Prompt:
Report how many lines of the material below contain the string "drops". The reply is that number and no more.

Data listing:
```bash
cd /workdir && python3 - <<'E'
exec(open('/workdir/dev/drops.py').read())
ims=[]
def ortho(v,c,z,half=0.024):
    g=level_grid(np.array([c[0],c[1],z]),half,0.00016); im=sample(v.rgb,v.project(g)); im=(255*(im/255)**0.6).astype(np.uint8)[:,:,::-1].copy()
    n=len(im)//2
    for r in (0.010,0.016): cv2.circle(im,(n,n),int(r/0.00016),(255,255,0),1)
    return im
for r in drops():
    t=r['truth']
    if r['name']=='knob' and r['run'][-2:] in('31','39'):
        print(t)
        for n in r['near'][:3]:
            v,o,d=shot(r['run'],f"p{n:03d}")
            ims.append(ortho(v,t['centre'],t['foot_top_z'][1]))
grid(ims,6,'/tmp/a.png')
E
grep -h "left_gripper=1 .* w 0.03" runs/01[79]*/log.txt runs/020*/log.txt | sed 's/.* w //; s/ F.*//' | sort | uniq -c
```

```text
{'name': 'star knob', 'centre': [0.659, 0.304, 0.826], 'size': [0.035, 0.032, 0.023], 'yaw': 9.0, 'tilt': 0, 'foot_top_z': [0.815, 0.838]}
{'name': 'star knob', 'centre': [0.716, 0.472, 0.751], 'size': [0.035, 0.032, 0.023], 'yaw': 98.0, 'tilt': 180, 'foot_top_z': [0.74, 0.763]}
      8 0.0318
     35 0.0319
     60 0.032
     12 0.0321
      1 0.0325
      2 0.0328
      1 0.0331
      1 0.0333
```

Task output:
2